Avec quelques domaines d'intervention privilégiés, nous participions aussi au dispositif des investissements étrangers en France, qui est étroitement lié au dispositif de l'intelligence économique. J'y participais naturellement lorsque ces investissements étaient susceptibles de concerner, directement ou indirectement, des entreprises stratégiques. Nous avions alors vocation à intervenir.

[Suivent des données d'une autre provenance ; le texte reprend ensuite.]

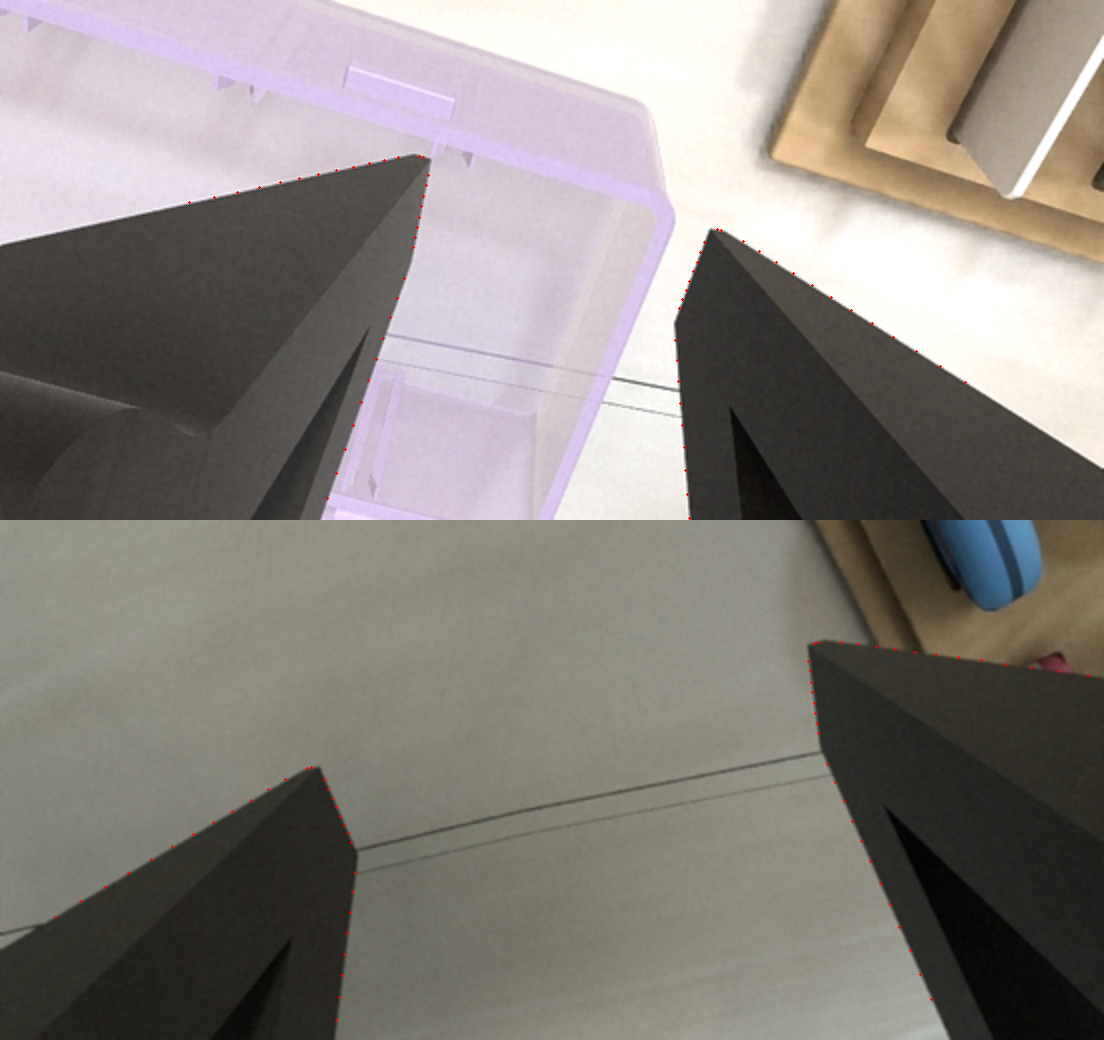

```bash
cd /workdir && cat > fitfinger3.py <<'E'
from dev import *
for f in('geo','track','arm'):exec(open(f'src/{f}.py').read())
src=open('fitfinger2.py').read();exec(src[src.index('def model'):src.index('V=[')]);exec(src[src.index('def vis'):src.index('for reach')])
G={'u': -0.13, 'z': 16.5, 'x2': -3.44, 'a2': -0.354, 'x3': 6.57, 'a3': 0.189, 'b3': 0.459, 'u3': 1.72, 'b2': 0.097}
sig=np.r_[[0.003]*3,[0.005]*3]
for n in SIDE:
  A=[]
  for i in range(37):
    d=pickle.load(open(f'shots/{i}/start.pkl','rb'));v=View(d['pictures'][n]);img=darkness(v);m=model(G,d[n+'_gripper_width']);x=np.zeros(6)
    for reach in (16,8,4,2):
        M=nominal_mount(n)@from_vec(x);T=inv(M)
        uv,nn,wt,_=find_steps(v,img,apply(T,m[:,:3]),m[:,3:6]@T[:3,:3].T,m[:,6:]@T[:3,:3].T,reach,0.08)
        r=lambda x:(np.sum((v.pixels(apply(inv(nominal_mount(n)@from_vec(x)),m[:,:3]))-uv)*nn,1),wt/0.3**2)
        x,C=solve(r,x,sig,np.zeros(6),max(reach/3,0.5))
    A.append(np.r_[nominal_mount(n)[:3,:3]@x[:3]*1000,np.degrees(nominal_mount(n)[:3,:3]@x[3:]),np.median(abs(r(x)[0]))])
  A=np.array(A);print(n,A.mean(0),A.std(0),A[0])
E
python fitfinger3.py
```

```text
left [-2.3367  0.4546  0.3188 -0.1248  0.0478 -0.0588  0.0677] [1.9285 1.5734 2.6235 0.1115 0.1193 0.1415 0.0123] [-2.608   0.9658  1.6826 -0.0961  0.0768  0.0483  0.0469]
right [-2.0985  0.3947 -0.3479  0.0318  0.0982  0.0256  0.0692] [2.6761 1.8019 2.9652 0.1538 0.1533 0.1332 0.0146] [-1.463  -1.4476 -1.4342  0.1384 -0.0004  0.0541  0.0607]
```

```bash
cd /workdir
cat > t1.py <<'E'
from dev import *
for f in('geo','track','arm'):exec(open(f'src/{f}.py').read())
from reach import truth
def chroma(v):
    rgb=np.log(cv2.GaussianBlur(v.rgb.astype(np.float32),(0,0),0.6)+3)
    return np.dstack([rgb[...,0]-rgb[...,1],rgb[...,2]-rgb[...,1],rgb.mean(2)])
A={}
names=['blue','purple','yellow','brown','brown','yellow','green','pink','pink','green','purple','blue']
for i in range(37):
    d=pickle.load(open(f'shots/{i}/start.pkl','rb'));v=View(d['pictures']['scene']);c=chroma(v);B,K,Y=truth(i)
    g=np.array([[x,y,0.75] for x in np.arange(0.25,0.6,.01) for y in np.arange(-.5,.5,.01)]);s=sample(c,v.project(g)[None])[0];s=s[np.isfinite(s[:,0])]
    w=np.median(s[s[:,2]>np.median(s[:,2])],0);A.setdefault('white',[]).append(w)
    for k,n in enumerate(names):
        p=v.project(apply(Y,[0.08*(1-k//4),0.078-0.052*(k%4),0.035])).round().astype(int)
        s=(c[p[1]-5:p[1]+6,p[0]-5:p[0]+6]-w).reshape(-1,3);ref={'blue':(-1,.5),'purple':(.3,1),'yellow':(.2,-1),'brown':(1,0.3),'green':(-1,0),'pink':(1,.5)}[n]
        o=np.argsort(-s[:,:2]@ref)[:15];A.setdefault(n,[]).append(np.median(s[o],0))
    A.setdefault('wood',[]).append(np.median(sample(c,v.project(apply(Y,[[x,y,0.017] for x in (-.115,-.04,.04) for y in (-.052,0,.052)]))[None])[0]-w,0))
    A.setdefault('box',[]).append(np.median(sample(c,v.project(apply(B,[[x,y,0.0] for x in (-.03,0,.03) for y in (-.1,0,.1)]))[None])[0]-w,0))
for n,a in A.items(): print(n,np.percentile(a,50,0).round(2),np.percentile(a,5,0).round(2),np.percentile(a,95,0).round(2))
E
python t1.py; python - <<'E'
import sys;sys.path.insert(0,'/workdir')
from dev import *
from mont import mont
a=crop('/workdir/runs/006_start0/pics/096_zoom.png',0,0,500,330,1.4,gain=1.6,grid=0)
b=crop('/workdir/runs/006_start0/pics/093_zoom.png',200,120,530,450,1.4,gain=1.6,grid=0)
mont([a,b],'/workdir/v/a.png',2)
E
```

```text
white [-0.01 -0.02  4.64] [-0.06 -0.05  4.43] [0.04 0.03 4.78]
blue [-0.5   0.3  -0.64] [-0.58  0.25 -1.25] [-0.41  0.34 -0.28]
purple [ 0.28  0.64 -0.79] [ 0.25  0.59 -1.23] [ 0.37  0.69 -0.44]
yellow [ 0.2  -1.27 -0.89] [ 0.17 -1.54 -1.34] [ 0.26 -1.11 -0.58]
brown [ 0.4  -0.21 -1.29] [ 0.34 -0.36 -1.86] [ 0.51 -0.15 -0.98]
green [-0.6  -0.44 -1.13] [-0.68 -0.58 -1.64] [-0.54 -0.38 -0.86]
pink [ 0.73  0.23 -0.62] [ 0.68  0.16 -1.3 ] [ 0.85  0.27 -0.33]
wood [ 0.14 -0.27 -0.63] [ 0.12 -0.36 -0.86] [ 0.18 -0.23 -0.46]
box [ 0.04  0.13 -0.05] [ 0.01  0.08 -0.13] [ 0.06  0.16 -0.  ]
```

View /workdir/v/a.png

De façon plus transversale que le département en charge de la veille stratégique, le département de l'information stratégique et de l'analyse des risques s'occupait d'identifier les risques non économiques, c'est-à-dire ceux qui pèsent sur l'environnement économique de l'entreprise. En effet, une entreprise ne se résume pas à son compte de résultat et à son bilan. On peut parfaitement vendre le meilleur produit au meilleur coût tout en se heurtant à des difficultés économiques liées à une mauvaise maîtrise de l'environnement ou à des actions de déstabilisation des concurrents.
Sur ce point, je m'en réfère très volontiers à Mme Claude Revel, qui emploie souvent le terme de « coopétition » – je crois moins, en revanche, à la « guerre économique ». Dans la compétition économique, comme dans les autres compétitions, il y a toujours des gens qui trichent, ou du moins qui essaient d'utiliser au maximum les règles ou leurs capacités. Il ne s'agit pas seulement de vendre le meilleur produit au meilleur coût. Il en va aussi de la capacité à maîtriser son propre environnement et à comprendre celui des autres, en identifiant notamment les zones de risque.
Mon passé professionnel m'avait peut-être rendu plus familier avec cette dernière question, comme m'y rend aussi plus attentif mon activité actuelle : les problématiques de conformité ont été probablement très sous-estimées dans le passé, voire le sont encore aujourd'hui, en raison d'un fait culturel français en ce domaine.